When discussing New Regional Mexican Music popularity in Mexican American communities, Diaz noticed more kids, especially those who are younger and not as in touch with their Mexican roots, pick up on the music.
“The mix can connect to them, even if the lyrics don’t touch on ‘ni de aquí ni de allá’, you can pick up on it sounding more American. Even if you don’t know why.”
Influence and impacts in and outside the music can come from collaborations too, as when Grupo Frontera collaborated with Puerto Rican rapper Bad Bunny for the hit, “x100to.”
The Puerto Rican-born Reggaeton and Latin Hip Hop that Bad Bunny makes takes more obvious influences on typical stateside American Hip Hop. Its rise in popularity has made streaming services more likely to introduce listeners to other Latin Music.
All this is only a piece of the trend of people listening to Spanish speaking music more than ever, in America and globally.
Last year a record number of 98 Spanish-language songs landed on the Billboard Hot 100–a huge leap from 2015, when only two made it.
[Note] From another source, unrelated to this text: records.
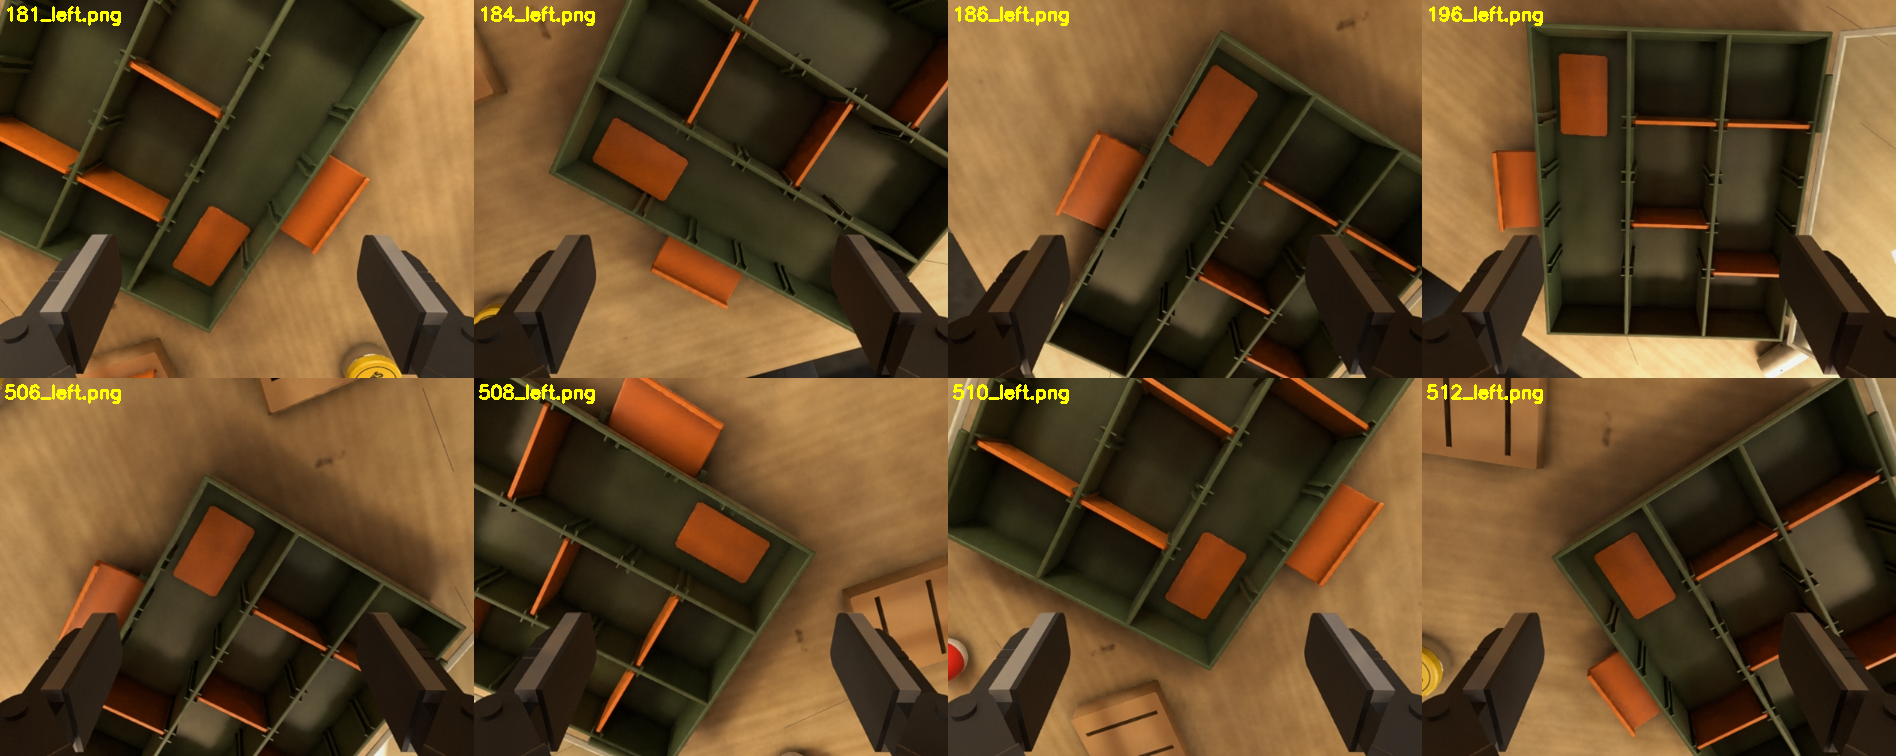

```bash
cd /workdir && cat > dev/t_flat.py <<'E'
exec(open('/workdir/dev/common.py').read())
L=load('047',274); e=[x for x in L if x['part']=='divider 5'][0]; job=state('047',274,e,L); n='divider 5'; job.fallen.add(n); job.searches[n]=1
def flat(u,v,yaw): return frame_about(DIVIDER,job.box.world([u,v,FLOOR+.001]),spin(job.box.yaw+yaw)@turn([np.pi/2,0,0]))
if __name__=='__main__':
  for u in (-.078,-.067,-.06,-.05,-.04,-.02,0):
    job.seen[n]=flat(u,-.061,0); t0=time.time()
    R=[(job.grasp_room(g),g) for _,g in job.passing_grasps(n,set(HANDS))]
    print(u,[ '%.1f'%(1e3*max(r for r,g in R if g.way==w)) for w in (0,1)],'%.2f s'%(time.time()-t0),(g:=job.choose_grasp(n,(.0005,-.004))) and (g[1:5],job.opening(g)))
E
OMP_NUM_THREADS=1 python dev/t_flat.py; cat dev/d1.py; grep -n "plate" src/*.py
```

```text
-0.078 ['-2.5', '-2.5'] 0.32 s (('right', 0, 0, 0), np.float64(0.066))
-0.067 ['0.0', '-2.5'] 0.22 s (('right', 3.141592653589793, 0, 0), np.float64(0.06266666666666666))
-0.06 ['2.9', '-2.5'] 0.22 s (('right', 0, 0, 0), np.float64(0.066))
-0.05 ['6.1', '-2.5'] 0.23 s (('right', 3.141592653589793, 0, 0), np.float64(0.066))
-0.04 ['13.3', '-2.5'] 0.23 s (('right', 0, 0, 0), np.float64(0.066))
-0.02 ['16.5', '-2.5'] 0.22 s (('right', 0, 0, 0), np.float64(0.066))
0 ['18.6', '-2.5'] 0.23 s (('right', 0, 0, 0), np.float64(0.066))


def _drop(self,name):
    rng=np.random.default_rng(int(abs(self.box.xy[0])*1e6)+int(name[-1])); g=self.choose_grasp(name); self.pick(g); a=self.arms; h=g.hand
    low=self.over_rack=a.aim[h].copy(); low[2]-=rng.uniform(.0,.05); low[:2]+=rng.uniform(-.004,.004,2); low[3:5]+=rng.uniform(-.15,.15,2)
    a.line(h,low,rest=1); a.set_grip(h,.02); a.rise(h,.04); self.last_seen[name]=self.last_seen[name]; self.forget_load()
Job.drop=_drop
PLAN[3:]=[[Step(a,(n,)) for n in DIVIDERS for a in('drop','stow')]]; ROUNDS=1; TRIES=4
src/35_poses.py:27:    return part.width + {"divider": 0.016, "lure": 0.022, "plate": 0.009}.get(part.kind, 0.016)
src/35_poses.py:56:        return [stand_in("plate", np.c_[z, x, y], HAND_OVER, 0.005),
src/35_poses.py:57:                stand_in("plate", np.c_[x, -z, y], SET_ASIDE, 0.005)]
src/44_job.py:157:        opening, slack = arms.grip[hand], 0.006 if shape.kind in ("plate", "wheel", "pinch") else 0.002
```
The Latin American population has always been strong, but with 64 million Latinos in the U.S. being almost 20 percent of the population, there are opportunities for people to bridge these cultural gaps.
“Music from Latin America always has that soul; there’s so many different kinds, but it’s always there, it’s lively,” Murphy said. “I think people get curious too, on sounds they don’t know well. Some instrument sounds work with certain emotions: for example, brass, horns, trumpets, that’s the sound of victory, it can be uplifting. I think people need a celebratory feeling.”
As Regional Mexican music artists expose American listeners to new styles, they do the same to Mexican audiences, as they expand and experiment with genres. Peso Pluma’s newest album has more elements of EDM, Carin Leon is starting to record country music, and some songs from Fuerza Regida’s newest album, “Pero No Te Enamores,” are referred by Jesus Ortiz Paz as “Jersey Corridos” — a mix of Jersey house’s bass-speeding EDM with their anthemic corridos.
“I think versatility is important; when two different worlds collide, it brings more interest,” Diaz said on the importance of collaboration and playing with new sounds. “Then they can bring some of that sound to their usual genre.”
While some may fear a loss of its musical traditions as Regional Mexican grows, Griselda Flores, Billboard senior staff writer, stated in a discussion that there shouldn’t be worry. At first afraid of the music watering down just to gain this success, she now observes that, “Mexican music has gone global without having to sacrifice anything.”
In fact, Regional Mexican music grew 400 percent worldwide over the past five years on Spotify.
Even then, traditions aren’t leaving, between new artists coming up every year, communities spreading the music, and younger audiences reconnecting to the old. Diaz mentioned her experience and that of people she knows going back to the classics, because they listened to what’s new.
“Now I appreciate old corridos even more; I know a lot of younger people get into older corridors afterwards, or at least start to tolerate and understand it better, you get the essence.”
An essence transformed, and here to stay, now shared with America and the world.